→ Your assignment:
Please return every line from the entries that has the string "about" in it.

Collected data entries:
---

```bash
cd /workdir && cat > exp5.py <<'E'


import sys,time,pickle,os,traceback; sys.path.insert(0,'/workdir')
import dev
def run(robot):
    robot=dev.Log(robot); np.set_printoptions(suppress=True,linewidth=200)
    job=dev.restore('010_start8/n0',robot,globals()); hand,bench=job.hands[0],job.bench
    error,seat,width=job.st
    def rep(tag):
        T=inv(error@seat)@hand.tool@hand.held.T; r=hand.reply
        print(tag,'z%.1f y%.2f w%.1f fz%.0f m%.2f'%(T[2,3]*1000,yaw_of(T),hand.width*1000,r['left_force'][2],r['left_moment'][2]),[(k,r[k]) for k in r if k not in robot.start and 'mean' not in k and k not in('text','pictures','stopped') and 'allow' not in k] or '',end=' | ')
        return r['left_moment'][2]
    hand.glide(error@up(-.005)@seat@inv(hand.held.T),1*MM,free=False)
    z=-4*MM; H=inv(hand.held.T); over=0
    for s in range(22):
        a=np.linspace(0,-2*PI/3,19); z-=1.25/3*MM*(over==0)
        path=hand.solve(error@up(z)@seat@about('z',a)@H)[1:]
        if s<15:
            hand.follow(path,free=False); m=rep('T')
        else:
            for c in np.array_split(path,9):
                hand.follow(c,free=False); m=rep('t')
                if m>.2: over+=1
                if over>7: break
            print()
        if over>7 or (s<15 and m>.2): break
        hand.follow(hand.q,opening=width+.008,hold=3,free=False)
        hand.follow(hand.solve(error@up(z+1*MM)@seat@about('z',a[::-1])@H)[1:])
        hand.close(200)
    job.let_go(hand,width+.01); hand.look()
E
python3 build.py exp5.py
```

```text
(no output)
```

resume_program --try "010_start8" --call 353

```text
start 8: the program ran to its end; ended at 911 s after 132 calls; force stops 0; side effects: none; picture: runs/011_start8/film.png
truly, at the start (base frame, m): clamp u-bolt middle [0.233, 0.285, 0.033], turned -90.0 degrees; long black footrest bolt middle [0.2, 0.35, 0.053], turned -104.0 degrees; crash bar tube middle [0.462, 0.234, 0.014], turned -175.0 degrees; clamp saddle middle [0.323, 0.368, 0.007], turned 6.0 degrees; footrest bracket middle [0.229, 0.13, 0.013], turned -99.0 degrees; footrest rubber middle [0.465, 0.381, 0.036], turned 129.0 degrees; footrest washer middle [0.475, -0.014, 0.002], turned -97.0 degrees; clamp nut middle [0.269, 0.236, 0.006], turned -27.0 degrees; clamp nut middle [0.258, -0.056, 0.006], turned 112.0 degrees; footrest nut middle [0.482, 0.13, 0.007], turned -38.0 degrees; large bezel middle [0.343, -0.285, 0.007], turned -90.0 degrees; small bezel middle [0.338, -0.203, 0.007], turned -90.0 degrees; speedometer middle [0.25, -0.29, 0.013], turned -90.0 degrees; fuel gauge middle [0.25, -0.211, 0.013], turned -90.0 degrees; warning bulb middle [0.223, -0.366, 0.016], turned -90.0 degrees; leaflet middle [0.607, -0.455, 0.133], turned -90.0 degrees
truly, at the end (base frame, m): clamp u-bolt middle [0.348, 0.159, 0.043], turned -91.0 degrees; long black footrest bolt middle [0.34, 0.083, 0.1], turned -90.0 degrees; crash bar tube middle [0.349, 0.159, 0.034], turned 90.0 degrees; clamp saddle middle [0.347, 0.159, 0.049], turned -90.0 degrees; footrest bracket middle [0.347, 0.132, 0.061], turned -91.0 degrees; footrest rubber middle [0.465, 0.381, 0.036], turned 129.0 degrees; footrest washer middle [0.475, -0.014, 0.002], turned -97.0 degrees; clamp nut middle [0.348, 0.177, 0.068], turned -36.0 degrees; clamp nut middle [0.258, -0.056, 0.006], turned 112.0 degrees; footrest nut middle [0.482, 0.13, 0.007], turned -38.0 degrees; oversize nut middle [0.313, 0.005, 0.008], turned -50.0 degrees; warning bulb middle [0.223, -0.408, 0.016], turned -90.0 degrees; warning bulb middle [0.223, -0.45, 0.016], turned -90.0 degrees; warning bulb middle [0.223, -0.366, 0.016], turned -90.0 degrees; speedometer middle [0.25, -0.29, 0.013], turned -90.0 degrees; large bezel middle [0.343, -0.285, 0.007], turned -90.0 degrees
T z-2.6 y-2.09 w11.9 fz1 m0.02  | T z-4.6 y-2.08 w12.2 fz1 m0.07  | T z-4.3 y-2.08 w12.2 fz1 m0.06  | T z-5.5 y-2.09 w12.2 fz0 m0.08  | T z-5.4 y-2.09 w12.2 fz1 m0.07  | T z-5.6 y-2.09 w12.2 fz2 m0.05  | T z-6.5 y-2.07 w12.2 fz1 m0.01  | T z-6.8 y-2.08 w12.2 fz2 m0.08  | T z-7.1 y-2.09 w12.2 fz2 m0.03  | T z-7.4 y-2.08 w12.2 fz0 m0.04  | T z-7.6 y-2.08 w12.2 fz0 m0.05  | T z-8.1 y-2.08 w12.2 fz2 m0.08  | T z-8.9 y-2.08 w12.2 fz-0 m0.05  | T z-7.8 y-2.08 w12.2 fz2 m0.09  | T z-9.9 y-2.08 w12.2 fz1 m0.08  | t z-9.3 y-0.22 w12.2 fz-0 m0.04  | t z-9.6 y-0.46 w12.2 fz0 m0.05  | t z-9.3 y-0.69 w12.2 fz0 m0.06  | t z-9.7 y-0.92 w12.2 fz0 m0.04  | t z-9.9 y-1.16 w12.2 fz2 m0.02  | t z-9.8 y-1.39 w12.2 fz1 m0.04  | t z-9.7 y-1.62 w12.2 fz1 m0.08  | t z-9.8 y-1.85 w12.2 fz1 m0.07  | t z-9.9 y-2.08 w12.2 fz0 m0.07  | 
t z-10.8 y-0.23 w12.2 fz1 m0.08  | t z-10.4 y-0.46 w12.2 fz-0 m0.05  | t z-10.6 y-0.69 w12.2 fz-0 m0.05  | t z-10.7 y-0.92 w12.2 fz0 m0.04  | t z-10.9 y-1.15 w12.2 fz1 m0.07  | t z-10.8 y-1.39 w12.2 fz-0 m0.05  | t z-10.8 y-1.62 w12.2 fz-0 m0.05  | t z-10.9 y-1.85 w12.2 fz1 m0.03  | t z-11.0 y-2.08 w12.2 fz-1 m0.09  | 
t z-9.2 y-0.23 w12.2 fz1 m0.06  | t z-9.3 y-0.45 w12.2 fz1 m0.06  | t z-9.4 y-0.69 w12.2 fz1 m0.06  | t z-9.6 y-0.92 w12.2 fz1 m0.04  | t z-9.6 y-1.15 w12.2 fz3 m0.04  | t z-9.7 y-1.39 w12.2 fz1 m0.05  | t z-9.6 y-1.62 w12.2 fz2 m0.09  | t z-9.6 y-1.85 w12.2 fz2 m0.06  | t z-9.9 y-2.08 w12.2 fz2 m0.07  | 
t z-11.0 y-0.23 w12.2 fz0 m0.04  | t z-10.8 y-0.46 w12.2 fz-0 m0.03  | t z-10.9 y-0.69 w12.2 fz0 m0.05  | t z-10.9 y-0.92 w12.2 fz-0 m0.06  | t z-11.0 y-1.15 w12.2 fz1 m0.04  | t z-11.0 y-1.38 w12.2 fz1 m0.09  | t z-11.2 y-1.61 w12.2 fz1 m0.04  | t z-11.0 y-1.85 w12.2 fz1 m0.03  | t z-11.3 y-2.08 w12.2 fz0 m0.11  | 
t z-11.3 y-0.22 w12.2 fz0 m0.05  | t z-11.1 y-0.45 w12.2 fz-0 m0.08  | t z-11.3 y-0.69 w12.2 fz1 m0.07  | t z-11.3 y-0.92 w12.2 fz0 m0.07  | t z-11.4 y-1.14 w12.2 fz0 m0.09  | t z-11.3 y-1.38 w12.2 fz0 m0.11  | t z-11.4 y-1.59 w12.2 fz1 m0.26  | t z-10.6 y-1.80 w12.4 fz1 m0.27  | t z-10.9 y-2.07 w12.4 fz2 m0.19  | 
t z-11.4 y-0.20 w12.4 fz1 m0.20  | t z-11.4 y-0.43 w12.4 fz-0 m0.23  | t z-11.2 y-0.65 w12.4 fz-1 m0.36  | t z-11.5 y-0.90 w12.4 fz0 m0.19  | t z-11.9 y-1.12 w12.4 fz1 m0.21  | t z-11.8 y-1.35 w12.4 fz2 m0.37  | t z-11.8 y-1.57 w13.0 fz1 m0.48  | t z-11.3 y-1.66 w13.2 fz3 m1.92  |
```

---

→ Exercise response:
        path=hand.solve(error@up(z)@seat@about('z',a)@H)[1:]
        hand.follow(hand.solve(error@up(z+1*MM)@seat@about('z',a[::-1])@H)[1:])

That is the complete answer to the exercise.